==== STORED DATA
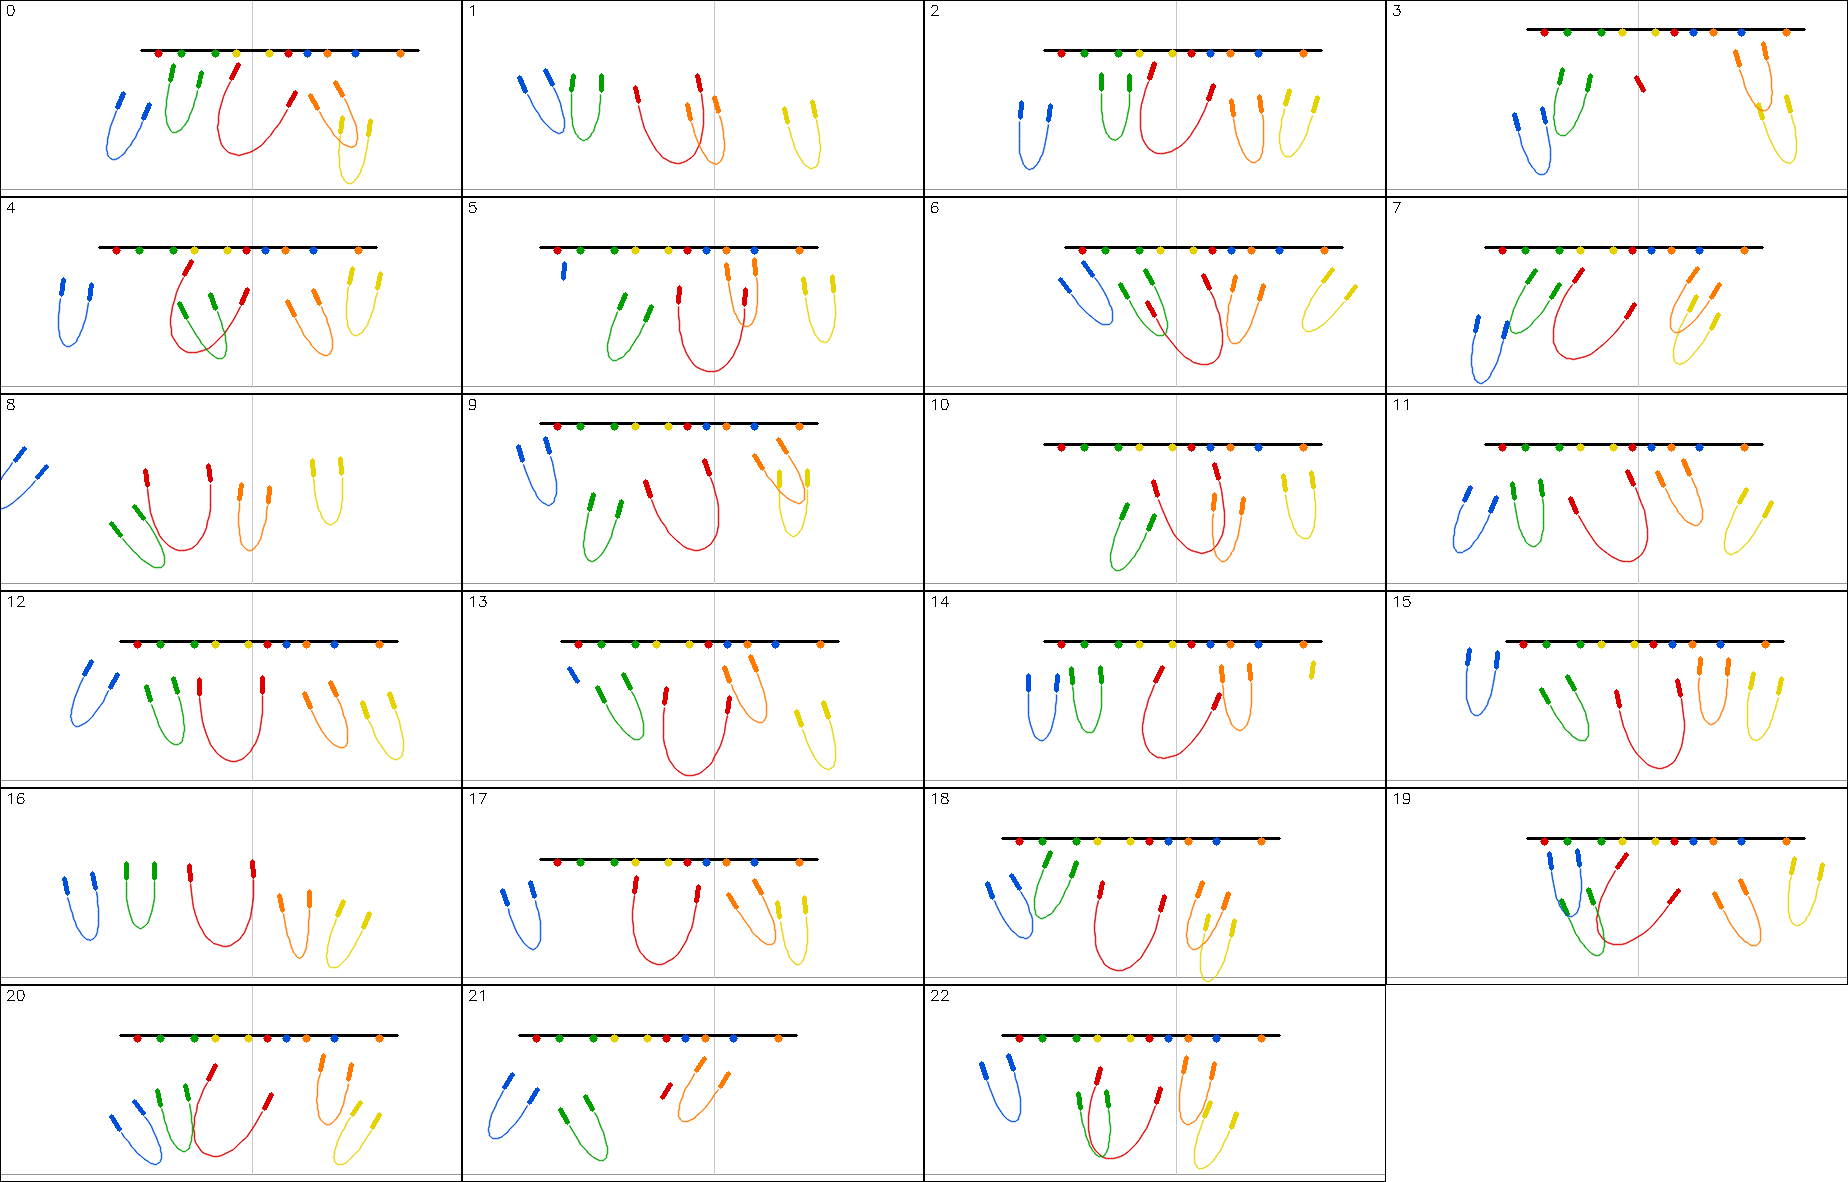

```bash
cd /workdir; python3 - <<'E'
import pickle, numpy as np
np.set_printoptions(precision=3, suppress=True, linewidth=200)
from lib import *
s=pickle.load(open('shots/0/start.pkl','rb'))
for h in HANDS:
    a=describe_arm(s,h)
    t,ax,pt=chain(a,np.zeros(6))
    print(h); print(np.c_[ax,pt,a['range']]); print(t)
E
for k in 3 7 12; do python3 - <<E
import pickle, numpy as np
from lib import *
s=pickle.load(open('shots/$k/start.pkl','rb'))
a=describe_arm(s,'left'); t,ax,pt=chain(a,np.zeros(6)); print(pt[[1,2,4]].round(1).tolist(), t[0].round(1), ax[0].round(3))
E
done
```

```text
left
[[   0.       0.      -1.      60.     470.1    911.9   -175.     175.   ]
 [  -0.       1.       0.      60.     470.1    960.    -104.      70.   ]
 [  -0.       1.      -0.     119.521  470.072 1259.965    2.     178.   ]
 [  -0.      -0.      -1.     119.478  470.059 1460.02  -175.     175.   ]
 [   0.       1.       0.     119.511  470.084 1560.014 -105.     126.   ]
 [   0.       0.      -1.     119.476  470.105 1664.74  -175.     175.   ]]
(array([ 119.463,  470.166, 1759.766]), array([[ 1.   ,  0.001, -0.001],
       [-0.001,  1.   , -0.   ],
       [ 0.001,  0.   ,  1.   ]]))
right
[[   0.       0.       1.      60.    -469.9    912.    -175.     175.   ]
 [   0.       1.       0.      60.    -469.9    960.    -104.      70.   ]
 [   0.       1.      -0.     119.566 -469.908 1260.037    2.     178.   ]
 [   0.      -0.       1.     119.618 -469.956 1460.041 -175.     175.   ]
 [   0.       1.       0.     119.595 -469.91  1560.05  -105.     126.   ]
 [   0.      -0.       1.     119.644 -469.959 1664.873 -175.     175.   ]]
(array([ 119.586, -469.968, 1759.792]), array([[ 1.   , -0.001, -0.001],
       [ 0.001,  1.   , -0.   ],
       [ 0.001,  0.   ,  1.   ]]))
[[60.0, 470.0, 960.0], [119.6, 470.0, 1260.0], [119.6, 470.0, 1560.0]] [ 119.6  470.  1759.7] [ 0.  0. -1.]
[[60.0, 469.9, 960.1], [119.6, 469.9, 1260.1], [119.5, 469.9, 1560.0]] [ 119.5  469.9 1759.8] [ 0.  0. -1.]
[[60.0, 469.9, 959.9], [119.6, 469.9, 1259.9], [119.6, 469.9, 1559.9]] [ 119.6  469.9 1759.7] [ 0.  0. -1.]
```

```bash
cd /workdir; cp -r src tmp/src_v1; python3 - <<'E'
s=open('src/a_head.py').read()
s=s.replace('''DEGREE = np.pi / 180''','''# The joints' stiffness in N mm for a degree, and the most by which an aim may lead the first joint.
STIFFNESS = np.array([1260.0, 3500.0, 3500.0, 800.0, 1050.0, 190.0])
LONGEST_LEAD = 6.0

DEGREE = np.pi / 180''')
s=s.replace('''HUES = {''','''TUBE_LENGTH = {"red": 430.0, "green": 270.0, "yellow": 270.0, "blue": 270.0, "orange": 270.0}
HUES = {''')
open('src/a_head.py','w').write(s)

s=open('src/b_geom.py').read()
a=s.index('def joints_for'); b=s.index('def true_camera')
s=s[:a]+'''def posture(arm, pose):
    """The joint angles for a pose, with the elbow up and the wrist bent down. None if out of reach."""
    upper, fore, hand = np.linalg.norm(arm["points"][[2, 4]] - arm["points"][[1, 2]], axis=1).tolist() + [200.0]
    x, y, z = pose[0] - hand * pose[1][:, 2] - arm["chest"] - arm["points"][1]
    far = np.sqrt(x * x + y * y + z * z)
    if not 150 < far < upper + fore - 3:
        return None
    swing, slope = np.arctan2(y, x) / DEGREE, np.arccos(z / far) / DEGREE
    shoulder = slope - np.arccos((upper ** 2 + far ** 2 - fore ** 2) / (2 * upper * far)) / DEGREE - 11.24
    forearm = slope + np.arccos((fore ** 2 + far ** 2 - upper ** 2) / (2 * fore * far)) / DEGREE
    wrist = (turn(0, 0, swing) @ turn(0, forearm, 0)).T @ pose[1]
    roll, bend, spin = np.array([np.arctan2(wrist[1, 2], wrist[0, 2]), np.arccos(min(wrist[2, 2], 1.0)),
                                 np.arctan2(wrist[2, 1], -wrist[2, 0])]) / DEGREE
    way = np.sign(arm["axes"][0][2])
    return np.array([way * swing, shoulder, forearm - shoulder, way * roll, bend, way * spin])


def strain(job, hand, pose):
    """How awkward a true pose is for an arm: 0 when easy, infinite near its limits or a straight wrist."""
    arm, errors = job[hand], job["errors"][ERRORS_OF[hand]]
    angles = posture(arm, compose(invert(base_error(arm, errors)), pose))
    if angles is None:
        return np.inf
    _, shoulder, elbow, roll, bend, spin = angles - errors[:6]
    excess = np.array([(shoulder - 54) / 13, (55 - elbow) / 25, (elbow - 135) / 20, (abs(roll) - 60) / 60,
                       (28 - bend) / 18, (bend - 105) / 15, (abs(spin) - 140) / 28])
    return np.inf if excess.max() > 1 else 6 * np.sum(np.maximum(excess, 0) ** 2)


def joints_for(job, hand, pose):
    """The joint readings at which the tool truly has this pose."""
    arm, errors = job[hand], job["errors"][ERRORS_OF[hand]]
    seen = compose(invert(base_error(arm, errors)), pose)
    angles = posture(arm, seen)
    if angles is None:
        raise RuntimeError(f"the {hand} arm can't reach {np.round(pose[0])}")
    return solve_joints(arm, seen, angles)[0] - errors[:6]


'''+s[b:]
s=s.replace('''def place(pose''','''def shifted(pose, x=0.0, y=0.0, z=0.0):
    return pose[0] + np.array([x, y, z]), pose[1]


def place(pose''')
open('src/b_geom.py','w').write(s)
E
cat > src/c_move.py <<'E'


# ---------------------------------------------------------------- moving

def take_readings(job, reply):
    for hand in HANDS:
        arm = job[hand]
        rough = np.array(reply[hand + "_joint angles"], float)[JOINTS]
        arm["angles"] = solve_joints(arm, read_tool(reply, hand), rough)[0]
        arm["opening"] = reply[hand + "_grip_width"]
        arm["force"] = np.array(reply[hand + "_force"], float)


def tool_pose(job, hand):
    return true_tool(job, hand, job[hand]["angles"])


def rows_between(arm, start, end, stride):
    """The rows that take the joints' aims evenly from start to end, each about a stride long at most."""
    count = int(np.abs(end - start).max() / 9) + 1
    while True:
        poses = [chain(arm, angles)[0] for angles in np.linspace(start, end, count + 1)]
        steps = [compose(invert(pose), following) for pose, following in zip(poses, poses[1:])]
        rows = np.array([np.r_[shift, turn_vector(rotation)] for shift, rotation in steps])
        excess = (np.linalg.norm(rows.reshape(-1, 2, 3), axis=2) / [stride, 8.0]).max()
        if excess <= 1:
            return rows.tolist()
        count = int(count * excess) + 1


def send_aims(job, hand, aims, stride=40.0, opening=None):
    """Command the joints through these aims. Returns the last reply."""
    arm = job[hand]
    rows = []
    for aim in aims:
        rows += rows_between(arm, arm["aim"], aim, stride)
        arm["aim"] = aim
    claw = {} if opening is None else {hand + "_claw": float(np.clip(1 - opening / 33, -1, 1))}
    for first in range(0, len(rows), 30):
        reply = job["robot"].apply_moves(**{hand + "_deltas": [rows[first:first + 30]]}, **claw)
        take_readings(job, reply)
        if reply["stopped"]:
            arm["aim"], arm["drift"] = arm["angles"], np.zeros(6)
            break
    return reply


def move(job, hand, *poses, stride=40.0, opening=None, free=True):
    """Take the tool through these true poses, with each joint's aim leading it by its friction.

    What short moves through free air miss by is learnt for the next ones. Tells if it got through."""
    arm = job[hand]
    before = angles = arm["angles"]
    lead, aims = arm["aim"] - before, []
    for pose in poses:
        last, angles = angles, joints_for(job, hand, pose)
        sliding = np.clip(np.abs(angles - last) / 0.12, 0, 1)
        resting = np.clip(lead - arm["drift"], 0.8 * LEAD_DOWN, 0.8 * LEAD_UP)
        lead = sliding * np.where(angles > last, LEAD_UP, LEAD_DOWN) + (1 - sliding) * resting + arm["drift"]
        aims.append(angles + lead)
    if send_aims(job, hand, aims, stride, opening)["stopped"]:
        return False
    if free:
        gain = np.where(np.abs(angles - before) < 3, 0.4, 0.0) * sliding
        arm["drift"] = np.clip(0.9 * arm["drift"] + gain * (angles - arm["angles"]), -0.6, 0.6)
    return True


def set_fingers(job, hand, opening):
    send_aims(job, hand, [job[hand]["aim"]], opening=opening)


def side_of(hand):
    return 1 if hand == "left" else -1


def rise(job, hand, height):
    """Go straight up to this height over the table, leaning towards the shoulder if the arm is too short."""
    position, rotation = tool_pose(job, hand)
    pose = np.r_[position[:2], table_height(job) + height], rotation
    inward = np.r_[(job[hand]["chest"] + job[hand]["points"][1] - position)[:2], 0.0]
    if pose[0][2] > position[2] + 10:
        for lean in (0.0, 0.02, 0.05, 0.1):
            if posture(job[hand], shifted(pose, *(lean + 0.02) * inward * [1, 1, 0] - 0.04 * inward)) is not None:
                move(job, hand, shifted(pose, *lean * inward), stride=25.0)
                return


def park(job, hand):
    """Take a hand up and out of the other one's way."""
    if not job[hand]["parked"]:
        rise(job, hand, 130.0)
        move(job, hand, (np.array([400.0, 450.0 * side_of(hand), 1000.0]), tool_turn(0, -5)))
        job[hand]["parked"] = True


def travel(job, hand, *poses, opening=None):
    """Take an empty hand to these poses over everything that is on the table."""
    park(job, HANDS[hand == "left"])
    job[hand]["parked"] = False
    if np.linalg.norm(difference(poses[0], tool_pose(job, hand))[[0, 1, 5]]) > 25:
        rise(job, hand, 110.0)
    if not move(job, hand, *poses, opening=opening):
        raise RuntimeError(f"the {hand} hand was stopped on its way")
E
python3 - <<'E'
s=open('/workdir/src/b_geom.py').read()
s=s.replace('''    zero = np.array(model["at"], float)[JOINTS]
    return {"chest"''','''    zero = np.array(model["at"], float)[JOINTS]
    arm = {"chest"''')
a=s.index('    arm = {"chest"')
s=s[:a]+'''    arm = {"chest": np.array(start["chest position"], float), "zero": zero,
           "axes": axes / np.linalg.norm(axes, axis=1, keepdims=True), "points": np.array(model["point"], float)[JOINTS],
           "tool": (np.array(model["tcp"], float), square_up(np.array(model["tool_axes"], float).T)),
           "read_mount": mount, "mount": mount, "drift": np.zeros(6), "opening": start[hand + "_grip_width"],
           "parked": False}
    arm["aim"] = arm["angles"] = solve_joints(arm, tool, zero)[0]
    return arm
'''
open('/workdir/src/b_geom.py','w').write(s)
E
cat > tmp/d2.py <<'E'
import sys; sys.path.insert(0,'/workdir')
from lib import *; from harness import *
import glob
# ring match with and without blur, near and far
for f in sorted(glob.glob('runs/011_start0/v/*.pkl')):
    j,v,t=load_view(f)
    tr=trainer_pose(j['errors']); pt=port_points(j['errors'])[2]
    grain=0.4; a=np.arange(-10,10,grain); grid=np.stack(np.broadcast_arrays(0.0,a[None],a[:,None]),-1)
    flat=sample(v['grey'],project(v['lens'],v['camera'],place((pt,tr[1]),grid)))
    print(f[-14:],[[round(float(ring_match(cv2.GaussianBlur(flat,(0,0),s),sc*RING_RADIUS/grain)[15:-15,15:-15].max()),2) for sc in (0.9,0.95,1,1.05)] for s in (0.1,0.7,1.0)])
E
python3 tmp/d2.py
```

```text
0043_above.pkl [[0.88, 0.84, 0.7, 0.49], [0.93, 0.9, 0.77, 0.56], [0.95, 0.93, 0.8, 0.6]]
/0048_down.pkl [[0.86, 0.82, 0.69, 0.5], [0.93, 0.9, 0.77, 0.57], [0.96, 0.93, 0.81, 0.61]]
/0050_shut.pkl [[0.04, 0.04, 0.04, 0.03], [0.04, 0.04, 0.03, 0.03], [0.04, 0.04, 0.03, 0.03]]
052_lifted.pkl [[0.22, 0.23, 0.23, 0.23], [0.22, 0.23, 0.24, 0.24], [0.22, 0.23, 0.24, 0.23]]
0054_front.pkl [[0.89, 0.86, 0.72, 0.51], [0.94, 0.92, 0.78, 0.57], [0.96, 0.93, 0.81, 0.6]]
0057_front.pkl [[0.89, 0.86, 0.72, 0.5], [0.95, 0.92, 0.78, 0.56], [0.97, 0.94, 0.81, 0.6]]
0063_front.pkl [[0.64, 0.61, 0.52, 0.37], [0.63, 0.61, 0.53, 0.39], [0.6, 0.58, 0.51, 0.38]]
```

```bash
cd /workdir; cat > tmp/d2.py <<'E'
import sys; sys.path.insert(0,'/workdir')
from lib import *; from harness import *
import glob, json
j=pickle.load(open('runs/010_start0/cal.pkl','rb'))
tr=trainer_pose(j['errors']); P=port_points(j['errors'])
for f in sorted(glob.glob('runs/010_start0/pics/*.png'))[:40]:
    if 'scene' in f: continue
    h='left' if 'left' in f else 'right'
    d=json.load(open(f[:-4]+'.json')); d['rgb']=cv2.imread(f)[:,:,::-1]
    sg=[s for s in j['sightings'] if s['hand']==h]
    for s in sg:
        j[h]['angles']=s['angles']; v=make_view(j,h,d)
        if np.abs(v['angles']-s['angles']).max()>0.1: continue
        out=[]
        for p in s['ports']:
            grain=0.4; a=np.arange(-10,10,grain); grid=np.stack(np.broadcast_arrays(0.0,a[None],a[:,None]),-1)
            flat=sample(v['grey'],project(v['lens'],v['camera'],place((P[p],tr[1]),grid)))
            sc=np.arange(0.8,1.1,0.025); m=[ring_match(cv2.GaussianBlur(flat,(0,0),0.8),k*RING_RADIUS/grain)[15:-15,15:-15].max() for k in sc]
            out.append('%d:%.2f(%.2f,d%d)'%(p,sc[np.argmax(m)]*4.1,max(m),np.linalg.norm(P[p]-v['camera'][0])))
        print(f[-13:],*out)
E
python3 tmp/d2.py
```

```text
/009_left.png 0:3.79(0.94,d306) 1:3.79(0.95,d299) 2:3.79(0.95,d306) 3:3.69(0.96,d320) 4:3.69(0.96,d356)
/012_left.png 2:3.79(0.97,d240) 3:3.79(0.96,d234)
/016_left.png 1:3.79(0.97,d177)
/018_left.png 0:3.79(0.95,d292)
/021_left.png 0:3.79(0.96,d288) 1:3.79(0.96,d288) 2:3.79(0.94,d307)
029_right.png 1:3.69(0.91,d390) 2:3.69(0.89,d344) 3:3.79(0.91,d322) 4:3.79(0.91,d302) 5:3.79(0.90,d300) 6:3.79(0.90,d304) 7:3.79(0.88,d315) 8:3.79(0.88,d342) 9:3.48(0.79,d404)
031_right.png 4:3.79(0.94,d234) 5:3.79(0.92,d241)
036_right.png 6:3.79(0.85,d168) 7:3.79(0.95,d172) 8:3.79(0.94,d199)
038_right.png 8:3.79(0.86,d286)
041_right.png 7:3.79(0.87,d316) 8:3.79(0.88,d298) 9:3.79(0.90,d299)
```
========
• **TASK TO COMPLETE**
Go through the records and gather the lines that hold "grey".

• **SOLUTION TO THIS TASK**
    flat=sample(v['grey'],project(v['lens'],v['camera'],place((pt,tr[1]),grid)))
            flat=sample(v['grey'],project(v['lens'],v['camera'],place((P[p],tr[1]),grid)))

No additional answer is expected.